Nel mandamento mafioso di Pagliarelli sono tornati liberi Francesco Annatelli (un tempo uomo della droga), Giuseppe e Antonio La Innusa, spesso in contatto con Giuseppe Calvaruso, il reggente del mandamento di recente finito di nuovo in carcere. Nel contesto associativo figurava spesso Giuseppe Trinca, un pezzo grosso della famiglia di Corso Calatafimi che fa parte sempre del mandamento di Pagliarelli. Il cugino di Trinca, Nunzio, con precedenti penali per contrabbando, riciclaggio e truffa, era proprietario di un fabbricato in contrada Cavallaro a Casteldaccia, dove aveva alloggiato il latitante Giovanni Motisi. Sulla fuga di Motisi non si è smesso di indagare.

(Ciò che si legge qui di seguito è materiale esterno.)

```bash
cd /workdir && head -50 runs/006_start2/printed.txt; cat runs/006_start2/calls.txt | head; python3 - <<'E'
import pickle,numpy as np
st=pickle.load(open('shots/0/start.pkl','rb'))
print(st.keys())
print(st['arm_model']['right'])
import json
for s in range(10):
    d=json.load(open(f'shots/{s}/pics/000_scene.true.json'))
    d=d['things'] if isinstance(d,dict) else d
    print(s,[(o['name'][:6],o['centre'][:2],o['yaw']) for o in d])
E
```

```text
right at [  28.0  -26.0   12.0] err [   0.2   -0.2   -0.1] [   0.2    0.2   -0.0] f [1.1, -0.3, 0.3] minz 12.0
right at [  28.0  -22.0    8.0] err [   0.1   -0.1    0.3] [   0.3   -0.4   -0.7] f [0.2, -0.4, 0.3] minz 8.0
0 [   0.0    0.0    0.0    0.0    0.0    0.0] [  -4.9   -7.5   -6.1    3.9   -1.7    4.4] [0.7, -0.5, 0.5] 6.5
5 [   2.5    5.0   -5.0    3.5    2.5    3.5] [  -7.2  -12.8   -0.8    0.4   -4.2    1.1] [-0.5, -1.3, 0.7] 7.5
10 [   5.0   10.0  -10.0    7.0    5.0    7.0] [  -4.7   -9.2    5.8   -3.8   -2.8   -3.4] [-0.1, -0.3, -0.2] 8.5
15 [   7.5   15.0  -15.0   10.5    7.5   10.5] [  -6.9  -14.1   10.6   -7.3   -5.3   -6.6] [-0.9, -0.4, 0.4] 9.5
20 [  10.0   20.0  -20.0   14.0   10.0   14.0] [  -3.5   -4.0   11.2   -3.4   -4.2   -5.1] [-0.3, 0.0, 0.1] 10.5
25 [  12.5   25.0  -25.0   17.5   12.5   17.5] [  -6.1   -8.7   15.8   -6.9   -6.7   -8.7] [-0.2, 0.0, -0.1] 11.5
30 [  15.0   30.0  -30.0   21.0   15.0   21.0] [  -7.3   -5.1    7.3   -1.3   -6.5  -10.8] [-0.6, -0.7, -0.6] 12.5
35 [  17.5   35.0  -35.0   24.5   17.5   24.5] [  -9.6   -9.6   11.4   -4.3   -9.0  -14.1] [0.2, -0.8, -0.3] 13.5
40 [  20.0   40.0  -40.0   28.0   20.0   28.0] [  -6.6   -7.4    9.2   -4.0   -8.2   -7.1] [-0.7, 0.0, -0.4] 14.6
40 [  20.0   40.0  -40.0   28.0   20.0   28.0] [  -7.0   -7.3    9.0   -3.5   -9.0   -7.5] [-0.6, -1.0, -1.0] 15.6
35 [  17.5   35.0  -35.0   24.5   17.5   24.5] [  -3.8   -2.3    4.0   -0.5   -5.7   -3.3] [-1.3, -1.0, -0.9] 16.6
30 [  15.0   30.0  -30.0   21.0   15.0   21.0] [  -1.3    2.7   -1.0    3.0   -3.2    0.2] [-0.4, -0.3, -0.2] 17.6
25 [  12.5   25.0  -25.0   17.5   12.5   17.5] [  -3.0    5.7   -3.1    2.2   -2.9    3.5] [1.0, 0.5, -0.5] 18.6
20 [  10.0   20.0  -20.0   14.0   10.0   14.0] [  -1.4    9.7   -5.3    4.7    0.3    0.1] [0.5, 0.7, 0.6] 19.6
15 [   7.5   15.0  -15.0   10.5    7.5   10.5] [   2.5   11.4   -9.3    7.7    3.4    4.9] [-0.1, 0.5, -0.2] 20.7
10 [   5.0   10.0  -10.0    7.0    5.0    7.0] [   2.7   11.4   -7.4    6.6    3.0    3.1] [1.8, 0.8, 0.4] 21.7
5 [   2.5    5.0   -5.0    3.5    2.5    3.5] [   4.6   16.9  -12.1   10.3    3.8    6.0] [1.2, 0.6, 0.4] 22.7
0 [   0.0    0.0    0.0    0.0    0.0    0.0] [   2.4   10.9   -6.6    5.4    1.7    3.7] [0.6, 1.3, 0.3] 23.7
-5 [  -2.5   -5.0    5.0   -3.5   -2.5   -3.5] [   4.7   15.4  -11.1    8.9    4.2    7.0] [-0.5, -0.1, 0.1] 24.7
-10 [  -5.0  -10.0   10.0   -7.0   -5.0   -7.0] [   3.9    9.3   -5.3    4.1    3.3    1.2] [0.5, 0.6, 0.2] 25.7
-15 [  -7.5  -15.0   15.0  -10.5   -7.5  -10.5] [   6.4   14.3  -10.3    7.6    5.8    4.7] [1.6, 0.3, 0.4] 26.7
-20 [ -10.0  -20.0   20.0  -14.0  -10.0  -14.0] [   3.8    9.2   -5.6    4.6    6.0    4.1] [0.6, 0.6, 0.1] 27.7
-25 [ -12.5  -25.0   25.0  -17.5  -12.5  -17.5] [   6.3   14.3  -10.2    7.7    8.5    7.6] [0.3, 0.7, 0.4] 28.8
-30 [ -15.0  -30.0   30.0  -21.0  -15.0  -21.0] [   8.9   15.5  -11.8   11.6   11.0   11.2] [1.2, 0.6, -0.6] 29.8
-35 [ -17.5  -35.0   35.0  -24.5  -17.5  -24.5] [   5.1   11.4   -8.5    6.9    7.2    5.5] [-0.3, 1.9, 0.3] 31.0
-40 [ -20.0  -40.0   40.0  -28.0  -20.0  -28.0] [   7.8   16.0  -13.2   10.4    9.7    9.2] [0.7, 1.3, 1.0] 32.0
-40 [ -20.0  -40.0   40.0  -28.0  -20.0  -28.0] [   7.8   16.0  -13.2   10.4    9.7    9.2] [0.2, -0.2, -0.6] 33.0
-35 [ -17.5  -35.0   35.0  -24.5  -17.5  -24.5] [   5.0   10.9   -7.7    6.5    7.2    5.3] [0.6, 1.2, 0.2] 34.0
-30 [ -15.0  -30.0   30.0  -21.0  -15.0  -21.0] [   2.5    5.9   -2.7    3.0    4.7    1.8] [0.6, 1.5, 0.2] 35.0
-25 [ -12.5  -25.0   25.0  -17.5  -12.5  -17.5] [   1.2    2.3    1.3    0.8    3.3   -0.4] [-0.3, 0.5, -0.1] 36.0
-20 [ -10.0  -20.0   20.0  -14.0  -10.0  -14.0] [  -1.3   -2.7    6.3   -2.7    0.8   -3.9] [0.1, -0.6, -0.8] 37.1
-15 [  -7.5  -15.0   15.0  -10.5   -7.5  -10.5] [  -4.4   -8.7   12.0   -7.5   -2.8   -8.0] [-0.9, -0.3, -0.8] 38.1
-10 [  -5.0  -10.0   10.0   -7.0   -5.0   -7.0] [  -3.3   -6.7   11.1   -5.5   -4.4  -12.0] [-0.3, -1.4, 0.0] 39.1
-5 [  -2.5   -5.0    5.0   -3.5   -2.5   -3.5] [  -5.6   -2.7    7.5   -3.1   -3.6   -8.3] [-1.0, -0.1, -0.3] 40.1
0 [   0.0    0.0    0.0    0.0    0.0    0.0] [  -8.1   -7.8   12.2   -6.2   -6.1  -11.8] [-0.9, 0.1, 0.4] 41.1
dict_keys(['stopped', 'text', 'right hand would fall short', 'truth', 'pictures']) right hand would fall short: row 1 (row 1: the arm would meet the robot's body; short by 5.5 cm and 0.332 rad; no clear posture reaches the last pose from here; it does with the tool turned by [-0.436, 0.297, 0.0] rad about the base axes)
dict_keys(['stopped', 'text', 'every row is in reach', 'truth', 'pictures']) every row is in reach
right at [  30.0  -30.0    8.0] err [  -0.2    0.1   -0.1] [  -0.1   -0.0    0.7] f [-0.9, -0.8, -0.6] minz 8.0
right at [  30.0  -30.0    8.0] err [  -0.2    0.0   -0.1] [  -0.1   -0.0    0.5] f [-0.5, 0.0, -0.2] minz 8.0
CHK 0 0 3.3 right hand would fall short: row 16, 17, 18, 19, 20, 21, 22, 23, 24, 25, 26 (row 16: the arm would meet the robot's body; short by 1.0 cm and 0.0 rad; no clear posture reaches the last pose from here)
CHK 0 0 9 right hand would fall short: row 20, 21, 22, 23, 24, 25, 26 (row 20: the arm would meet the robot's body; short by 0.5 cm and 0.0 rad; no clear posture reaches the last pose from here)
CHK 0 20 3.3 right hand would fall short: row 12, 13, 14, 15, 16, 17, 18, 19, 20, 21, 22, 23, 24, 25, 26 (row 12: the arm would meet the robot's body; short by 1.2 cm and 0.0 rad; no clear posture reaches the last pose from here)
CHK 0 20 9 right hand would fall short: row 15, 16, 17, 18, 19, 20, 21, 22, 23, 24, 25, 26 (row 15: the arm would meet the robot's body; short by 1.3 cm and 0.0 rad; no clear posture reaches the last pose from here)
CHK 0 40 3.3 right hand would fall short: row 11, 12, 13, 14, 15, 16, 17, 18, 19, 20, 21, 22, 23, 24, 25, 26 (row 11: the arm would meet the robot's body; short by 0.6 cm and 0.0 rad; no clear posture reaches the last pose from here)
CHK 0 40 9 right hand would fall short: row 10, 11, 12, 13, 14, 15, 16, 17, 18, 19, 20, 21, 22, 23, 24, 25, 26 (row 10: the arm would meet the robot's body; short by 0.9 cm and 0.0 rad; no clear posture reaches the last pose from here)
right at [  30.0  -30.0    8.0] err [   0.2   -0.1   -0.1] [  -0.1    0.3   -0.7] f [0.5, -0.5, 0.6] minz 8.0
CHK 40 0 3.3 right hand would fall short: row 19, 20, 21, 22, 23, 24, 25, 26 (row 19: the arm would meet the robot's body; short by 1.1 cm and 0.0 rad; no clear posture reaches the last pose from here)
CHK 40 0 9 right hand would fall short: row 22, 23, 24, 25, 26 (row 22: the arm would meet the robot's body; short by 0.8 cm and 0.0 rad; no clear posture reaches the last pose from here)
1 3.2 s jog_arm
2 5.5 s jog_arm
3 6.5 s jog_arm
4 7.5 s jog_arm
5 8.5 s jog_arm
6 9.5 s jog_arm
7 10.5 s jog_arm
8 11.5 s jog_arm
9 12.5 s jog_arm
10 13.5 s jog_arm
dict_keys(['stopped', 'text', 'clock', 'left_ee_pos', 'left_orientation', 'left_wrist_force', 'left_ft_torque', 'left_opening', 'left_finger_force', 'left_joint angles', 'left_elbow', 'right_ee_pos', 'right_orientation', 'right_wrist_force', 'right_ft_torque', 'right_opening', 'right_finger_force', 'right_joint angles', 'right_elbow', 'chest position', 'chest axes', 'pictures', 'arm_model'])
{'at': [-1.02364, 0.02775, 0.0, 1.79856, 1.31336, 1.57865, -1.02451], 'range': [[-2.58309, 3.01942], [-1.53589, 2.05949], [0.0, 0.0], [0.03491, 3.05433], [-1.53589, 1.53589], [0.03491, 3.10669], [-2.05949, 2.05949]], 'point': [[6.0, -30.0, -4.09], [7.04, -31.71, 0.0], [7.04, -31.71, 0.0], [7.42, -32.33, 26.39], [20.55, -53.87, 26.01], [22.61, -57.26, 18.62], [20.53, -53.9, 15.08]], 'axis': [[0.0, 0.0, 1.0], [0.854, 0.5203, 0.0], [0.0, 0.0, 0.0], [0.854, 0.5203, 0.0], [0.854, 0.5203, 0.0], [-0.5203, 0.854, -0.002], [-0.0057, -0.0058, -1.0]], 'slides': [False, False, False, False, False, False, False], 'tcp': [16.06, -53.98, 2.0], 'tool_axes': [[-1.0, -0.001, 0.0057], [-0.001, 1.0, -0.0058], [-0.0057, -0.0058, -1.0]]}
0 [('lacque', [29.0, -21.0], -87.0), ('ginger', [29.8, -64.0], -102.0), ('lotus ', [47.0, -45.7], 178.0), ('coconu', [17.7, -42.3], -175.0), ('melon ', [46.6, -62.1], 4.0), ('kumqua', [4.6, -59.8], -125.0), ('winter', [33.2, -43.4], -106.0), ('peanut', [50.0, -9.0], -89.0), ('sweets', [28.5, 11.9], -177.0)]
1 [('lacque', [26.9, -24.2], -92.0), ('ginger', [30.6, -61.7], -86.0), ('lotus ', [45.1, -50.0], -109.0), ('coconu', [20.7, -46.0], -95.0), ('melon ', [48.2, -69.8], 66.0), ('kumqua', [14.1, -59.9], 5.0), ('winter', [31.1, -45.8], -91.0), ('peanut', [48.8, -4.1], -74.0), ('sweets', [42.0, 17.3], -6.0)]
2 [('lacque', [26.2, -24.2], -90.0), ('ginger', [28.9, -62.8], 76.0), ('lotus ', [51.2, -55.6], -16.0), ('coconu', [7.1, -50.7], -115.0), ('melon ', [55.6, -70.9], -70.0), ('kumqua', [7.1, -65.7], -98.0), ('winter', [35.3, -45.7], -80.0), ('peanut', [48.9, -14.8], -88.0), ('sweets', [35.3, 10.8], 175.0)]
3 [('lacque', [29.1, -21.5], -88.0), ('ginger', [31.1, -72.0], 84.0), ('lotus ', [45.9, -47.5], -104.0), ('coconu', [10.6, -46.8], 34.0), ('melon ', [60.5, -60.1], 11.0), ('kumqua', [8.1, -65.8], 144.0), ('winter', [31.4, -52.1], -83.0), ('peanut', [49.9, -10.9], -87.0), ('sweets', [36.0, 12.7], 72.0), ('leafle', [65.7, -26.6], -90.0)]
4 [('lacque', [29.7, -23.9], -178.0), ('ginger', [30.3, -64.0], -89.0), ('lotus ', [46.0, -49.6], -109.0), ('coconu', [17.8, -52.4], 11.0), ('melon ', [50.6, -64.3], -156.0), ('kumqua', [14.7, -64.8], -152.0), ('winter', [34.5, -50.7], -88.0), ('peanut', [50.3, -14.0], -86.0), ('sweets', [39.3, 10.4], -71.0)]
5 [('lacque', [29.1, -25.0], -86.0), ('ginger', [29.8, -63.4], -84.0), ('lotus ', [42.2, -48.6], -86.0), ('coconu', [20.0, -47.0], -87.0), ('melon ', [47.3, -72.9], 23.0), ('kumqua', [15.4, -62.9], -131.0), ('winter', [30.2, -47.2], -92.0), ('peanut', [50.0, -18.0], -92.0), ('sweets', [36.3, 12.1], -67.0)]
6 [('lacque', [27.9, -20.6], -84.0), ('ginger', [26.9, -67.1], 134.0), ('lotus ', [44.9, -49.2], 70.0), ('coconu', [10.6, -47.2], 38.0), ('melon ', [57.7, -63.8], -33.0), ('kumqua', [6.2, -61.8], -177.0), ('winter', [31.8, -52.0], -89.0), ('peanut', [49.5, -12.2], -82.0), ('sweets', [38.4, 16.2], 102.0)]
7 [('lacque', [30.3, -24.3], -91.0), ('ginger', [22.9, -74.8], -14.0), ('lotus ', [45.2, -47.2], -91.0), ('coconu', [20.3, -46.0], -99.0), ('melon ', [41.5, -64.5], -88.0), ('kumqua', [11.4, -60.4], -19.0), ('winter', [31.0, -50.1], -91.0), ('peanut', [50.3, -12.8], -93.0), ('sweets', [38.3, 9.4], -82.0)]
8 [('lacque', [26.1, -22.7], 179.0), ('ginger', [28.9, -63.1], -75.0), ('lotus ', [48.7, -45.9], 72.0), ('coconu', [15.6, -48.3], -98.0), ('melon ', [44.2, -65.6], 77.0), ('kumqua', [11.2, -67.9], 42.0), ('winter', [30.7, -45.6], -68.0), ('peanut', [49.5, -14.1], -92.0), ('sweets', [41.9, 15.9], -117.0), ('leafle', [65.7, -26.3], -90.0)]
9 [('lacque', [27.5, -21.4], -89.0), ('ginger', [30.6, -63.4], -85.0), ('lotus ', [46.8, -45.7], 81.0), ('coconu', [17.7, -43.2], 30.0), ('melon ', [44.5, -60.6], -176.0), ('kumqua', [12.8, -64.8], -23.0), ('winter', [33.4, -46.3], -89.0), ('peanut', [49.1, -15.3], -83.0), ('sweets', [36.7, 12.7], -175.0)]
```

Altro nome importante è quello di Stefano Fidanzati, fratello di Gaetano, il capomafia dell’Arenella-Acquasanta. Libero dal 2018 Stefano Fidanzati fa la spola fra Palermo e Milano, da sempre città cara alla famiglia. La sua famiglia mafiosa fa parte del mandamento di Resuttana, dove gli investigatori si concentrano in particolare su Salvo Genova, che è stato reggente del mandamento contiguo a quello di Tommaso Natale.

E poi c’è la provincia mafiosa. Giovanni Grizzaffi, nipote di Riina, a Corleone dove si è rifatto vivo anche il figlio del capo dei capi, Giuseppe Salvatore; Pino Scaduto a Bagheria, Nino Spera a Belmonte Mezzagno: di nomi che contano ce ne sono parecchi.